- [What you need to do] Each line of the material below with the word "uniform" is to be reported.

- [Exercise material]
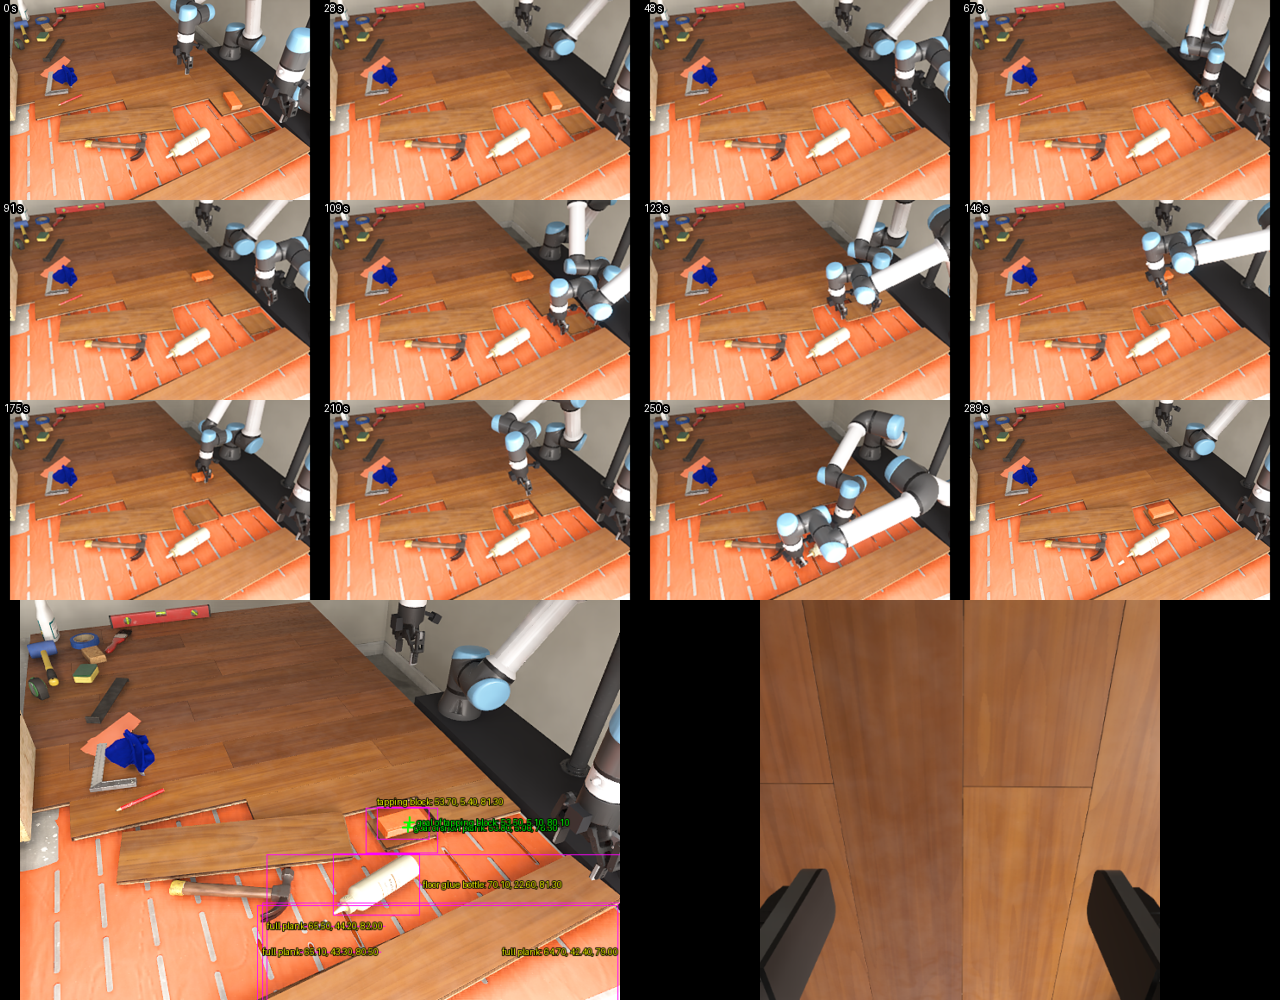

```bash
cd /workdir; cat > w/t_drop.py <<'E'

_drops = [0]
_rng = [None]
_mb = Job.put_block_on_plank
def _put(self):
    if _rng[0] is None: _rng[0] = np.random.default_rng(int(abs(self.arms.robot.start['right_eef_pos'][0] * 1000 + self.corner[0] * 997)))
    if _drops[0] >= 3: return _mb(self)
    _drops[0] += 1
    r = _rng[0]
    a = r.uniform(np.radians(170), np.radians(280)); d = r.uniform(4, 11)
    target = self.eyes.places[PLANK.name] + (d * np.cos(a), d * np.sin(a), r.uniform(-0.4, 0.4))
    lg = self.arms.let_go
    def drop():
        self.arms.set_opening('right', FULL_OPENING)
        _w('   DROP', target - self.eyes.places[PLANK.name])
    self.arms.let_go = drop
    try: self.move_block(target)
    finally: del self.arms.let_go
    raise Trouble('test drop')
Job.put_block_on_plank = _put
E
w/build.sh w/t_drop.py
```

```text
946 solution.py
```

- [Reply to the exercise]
    a = r.uniform(np.radians(170), np.radians(280)); d = r.uniform(4, 11)
    target = self.eyes.places[PLANK.name] + (d * np.cos(a), d * np.sin(a), r.uniform(-0.4, 0.4))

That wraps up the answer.